It's normally once a year I turn to this author to enlighten me; chance has arisen that it's twice in less than a fortnight. Here there is no art on display (or at least, not in anything like ideal situations), and little in the way of discussing art and art styles and movements. This, as it says on the tin, takes us to where famous (and less well-known) creatives rested their head. We start with Turner, in a pleasant and sunlit London home, but he never worked there, beyond storing stuff he took to sketch with in the gardens and environs – he could afford a second house and studio closer to town. Here is the first woman ever in France known to buy her own home from her own income, replete with copious stuffed animals to this day, to add to the menagerie she shared the place with.
What we get for every entry is six, eight or ten pages, with some full-page or -spread images, and just enough text to whet the appetite for a visit (details of entry not forthcoming, unfortunately). The text tells us who we're thinking of, gives them a potted biography in relation to the building, and some reference to the layout where relevant. Did it have a studio, and was it an adaptation, stuck on top, or built elsewhere on a ripe estate? And, of course, did the family own it, did the art pay for it, or how was it come by? Did it feature a mothballed seaside souvenir shop?
I can see some seeing this as too trivial – it may matter not where certain people lived. But I would argue the literary equivalent would matter – "Waiting for Godot" ends up a very different piece if written in a dungeon, overlooking a duck-filled stream or scribbled in fragments on the #76 bus. And so the artist's home must have some kind of influence on their output – is it homely, elaborate, utilitarian, shared or isolation-giving? You can't tell me "The Scream" was painted to the song of a curlew – it's got to be shrieking gulls and more instead.
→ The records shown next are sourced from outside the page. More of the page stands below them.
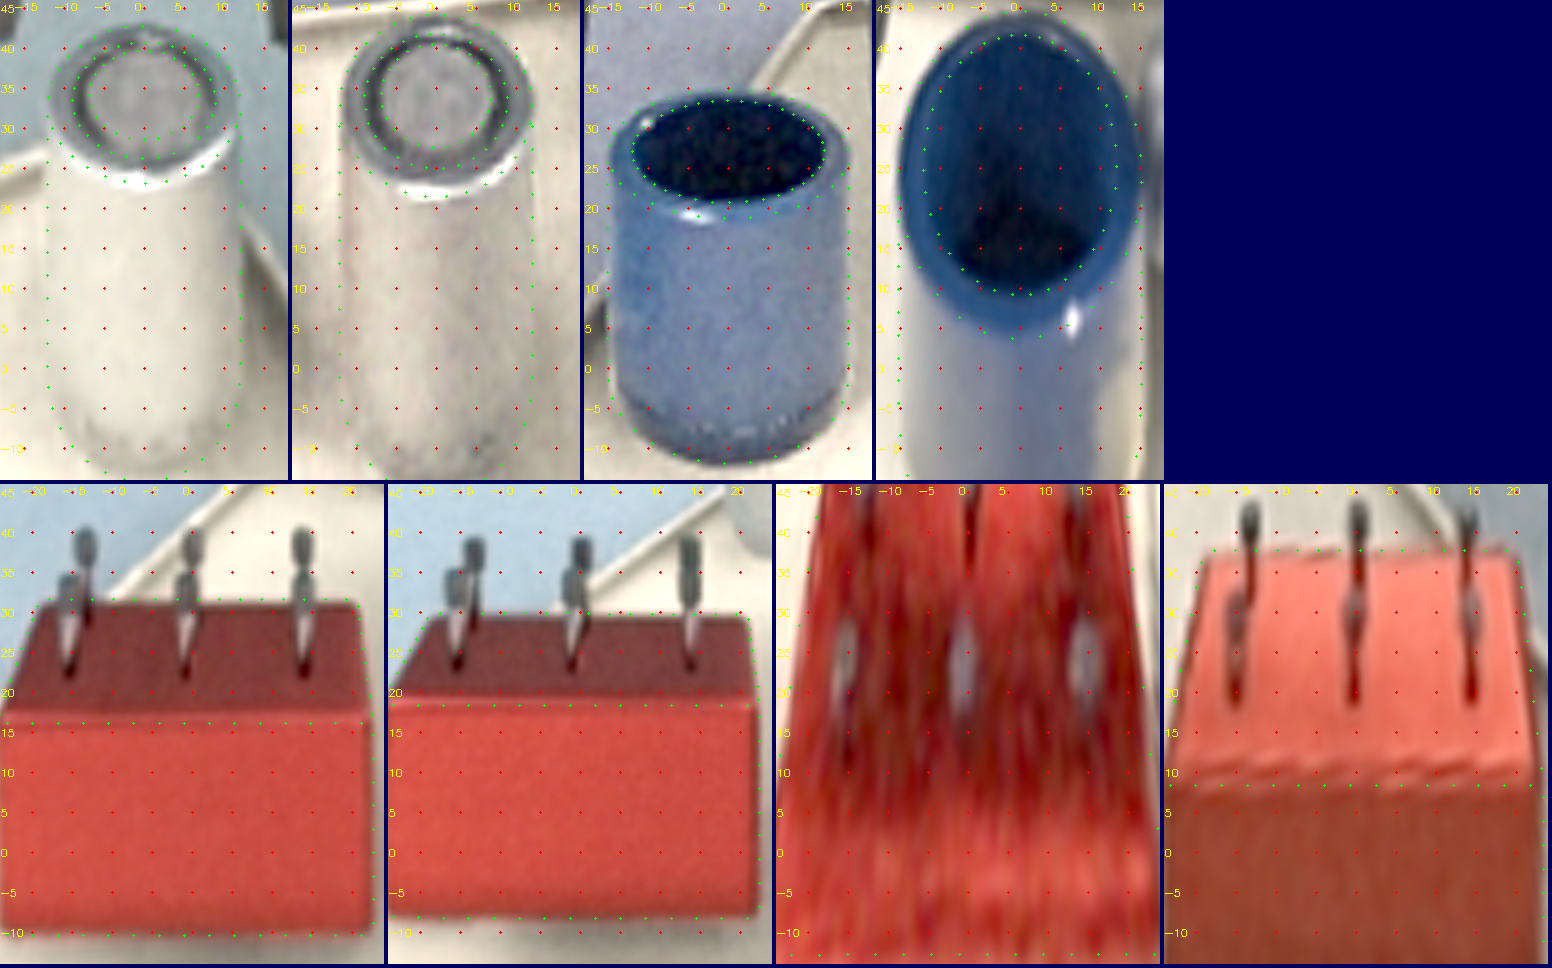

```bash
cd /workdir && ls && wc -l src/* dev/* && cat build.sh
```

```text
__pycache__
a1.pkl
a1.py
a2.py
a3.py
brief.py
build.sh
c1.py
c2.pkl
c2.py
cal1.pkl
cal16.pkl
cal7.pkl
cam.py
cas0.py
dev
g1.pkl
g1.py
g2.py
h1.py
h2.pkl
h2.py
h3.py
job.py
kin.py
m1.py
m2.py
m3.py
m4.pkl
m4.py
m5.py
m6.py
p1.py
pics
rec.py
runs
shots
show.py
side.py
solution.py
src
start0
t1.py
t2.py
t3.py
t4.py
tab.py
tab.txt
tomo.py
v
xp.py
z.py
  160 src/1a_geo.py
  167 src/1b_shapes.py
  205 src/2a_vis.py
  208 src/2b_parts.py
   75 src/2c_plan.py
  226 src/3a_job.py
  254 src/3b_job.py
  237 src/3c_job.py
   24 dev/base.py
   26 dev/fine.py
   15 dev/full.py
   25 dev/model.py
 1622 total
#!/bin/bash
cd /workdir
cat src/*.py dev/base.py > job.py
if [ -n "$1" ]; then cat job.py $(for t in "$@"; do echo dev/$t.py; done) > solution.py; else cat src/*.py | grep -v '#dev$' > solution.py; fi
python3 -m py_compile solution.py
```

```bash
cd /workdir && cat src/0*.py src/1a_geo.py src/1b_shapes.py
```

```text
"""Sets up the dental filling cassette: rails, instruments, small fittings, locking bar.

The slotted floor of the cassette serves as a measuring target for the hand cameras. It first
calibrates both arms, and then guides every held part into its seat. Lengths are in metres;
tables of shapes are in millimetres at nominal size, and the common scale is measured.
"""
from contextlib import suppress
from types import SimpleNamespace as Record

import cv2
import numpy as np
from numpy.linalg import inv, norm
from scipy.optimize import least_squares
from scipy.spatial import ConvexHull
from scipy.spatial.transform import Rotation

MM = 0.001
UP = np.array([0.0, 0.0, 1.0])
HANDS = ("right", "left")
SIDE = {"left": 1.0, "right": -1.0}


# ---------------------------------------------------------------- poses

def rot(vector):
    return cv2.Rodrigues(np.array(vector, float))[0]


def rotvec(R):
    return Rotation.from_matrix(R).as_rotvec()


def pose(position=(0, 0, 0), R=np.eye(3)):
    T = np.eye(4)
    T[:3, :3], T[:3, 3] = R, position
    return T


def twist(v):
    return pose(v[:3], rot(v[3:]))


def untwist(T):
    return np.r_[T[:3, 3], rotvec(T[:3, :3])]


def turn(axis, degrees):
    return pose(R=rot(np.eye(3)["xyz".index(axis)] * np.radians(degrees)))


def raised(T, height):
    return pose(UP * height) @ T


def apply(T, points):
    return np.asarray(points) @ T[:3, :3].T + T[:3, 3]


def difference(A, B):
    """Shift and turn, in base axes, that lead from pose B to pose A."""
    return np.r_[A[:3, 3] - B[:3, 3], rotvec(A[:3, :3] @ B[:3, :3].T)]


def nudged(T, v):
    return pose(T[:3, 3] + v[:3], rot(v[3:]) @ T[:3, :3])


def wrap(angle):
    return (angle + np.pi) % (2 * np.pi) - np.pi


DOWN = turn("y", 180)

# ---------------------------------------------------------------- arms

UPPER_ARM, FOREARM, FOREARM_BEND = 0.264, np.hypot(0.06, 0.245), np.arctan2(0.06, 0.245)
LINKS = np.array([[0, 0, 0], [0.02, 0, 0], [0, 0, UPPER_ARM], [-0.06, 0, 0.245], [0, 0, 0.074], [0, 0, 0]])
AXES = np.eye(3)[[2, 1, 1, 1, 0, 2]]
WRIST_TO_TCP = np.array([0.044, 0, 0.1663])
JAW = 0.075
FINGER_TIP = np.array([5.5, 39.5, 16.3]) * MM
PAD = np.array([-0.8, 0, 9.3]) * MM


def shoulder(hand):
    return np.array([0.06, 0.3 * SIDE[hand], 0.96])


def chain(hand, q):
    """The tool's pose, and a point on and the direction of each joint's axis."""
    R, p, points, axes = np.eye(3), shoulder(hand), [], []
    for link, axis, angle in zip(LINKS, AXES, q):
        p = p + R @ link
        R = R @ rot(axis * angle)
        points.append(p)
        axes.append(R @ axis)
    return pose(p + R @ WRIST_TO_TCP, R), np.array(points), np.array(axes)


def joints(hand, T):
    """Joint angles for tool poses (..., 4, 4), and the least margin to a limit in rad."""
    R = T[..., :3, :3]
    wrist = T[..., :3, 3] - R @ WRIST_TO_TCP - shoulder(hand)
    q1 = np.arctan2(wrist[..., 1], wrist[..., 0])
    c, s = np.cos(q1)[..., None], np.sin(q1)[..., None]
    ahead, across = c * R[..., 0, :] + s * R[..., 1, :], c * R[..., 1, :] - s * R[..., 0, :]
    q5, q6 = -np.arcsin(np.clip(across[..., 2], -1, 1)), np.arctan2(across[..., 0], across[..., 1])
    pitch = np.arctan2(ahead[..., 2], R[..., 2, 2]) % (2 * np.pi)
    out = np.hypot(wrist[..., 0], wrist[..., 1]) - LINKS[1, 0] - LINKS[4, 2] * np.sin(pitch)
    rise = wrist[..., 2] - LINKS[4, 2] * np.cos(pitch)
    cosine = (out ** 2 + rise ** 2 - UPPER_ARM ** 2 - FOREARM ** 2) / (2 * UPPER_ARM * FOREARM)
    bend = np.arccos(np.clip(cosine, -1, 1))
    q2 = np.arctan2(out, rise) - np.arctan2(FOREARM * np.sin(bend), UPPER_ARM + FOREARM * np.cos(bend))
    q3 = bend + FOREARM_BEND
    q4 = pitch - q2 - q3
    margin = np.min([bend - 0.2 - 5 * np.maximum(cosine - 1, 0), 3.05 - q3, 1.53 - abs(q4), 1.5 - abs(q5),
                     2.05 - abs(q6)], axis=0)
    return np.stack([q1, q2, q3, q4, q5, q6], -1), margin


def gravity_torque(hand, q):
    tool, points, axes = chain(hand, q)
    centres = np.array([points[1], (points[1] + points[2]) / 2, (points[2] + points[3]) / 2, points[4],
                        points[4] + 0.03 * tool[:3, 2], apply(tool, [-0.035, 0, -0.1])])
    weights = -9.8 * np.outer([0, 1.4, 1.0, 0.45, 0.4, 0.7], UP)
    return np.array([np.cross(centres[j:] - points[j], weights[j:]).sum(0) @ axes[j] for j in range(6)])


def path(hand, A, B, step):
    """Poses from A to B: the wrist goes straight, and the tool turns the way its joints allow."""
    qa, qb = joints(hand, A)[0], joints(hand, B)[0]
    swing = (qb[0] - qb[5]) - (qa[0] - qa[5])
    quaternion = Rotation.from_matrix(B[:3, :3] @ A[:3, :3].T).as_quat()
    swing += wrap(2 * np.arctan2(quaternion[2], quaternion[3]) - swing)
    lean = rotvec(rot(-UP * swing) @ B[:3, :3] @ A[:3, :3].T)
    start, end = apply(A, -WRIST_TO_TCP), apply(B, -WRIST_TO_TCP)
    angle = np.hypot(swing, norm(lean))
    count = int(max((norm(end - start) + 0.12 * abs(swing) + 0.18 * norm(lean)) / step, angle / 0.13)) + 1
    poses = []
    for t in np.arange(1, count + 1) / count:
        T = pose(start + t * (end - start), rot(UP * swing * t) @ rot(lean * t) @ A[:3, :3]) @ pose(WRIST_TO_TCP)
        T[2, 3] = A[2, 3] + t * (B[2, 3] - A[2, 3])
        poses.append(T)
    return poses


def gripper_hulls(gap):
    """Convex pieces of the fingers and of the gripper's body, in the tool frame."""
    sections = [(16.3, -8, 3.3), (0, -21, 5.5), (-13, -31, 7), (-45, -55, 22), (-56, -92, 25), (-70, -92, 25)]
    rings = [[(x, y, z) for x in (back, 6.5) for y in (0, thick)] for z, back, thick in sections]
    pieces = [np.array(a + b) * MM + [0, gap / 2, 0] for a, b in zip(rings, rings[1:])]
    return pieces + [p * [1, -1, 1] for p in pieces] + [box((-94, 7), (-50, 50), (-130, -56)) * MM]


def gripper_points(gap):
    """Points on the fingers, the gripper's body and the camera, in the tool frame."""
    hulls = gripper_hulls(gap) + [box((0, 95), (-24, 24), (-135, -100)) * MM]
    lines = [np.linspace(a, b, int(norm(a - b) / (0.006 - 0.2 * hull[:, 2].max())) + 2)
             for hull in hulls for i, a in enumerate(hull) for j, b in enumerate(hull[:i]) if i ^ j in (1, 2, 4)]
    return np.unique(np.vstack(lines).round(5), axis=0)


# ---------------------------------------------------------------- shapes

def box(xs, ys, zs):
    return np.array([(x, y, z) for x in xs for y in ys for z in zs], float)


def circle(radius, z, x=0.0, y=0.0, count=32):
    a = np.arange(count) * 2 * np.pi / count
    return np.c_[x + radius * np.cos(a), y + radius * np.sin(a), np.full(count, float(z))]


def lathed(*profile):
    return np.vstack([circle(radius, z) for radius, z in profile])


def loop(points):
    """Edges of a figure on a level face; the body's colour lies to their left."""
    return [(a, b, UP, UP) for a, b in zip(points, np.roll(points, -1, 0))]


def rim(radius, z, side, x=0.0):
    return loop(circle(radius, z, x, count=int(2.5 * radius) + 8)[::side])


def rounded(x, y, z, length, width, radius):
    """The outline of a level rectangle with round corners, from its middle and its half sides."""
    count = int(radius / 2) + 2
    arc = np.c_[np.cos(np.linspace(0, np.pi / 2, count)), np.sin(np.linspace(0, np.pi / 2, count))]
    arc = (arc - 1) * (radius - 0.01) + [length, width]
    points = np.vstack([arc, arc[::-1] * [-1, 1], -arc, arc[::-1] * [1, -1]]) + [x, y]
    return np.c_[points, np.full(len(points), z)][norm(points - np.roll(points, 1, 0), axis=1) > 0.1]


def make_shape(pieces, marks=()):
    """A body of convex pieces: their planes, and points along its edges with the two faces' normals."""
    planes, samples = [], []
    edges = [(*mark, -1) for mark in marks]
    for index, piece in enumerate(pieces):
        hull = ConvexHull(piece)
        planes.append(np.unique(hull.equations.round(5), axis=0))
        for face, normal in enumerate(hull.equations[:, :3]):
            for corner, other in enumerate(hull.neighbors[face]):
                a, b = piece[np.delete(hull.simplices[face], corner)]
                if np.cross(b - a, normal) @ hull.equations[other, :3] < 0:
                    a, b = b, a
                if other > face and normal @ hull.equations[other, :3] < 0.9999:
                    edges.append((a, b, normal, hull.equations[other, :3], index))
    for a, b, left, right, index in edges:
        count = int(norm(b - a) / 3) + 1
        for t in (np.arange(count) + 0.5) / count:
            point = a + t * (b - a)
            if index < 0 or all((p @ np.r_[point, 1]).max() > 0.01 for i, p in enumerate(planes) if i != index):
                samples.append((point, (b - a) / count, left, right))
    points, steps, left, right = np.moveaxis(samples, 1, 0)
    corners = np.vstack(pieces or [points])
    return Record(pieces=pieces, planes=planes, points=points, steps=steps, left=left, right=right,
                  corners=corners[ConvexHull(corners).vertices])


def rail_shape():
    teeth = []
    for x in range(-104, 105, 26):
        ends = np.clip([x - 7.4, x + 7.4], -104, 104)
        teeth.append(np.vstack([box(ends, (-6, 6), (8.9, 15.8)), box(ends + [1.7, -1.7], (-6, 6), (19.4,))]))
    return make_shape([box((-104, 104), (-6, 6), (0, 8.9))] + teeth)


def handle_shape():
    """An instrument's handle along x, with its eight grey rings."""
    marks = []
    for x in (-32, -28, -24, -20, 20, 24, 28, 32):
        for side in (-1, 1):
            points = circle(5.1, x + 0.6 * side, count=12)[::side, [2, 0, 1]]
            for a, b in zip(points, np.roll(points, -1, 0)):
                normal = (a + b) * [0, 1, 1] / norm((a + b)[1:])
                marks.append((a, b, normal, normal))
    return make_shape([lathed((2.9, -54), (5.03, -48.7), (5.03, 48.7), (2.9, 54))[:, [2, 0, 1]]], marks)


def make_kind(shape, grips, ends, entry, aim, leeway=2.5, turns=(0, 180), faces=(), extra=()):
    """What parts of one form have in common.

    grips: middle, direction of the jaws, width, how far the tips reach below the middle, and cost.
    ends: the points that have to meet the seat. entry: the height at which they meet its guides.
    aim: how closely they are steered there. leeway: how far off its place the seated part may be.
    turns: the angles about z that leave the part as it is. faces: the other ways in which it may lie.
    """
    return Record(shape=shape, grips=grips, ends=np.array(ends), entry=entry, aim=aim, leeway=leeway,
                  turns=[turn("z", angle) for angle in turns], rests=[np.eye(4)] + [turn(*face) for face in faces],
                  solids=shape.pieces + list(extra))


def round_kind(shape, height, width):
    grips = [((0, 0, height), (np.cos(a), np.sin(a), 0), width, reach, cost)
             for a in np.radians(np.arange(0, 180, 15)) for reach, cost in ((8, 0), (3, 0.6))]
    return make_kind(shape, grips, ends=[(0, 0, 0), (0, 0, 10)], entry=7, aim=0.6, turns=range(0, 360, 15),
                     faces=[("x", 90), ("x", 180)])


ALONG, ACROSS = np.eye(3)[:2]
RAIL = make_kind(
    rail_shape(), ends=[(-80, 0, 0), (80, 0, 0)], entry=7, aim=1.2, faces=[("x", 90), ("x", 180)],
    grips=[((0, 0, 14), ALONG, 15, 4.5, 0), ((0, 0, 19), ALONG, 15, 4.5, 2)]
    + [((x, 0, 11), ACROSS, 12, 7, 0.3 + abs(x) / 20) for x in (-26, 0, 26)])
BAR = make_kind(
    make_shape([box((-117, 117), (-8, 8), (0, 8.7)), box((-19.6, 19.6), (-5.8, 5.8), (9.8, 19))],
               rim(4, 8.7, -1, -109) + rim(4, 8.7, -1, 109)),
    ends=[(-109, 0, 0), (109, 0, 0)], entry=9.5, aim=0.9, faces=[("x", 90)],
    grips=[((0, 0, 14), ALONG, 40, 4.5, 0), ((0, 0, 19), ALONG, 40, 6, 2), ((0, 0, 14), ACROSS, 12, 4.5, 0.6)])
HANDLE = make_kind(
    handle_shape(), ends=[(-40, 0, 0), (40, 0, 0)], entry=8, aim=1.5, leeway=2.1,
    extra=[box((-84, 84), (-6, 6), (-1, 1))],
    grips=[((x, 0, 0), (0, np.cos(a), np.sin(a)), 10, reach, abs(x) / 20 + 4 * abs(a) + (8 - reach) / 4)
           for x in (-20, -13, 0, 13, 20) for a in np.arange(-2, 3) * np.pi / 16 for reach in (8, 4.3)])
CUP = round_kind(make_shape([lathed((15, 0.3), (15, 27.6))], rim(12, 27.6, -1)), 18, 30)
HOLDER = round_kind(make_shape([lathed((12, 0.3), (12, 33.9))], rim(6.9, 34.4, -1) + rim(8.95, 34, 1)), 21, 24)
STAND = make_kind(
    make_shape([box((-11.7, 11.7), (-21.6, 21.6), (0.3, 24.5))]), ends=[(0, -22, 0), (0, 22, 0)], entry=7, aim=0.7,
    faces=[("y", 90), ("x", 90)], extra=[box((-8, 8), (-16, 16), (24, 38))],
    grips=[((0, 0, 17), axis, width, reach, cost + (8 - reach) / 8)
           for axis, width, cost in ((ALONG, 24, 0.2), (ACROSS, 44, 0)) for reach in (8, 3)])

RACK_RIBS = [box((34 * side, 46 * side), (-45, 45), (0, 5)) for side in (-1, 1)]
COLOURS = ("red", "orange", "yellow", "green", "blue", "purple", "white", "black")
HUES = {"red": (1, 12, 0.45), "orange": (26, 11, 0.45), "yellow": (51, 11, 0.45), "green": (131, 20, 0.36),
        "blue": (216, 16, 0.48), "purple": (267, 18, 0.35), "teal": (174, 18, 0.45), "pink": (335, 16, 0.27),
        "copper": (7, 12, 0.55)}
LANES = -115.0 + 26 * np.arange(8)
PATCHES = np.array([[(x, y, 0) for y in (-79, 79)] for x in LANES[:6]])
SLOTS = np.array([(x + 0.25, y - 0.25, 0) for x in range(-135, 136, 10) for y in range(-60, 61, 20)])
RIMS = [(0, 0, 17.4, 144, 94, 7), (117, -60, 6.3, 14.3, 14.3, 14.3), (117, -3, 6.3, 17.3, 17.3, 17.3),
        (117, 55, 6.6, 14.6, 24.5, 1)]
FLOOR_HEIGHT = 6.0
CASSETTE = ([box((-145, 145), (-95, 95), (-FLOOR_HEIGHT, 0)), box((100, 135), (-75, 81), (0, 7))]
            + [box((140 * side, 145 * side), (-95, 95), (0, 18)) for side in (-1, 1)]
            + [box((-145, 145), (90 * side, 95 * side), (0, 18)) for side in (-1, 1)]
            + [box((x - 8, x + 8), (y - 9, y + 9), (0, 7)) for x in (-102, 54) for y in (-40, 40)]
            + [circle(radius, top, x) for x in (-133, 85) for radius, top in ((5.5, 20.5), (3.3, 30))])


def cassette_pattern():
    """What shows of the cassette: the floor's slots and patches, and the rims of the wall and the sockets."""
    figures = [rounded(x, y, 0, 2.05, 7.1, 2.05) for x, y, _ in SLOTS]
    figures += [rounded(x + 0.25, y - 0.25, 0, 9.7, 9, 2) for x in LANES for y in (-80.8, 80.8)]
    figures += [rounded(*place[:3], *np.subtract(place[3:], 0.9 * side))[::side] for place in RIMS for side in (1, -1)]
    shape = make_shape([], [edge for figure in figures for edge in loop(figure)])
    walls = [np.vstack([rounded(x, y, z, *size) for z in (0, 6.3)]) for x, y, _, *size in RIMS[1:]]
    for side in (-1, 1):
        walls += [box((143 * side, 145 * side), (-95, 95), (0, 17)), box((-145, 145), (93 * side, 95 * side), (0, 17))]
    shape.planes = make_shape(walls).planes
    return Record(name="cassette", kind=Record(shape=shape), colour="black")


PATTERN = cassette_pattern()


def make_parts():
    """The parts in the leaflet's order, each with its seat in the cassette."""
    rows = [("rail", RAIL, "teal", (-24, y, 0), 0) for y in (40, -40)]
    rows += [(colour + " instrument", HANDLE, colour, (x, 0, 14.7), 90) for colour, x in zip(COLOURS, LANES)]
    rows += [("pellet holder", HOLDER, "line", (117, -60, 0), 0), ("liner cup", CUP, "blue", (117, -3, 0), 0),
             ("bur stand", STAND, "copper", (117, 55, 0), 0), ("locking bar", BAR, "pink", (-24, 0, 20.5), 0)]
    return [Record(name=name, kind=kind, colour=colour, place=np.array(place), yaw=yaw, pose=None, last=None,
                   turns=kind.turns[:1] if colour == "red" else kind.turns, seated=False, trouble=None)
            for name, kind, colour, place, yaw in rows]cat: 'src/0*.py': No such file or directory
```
The hiccup is that the image is allowed to dominate, and when you get images after the text (and quote) is over you cannot feel sure (when reading this digitally at least) if it's what you've just seen or ready for who you're about to meet. More and better captioning would have helped somewhat. But this brings many semi-unknown artists to our attention, and brings their life to our mind as a further layer on our interest in them. What I found here was something to browse at leisure and warmly appreciate – a strong four stars.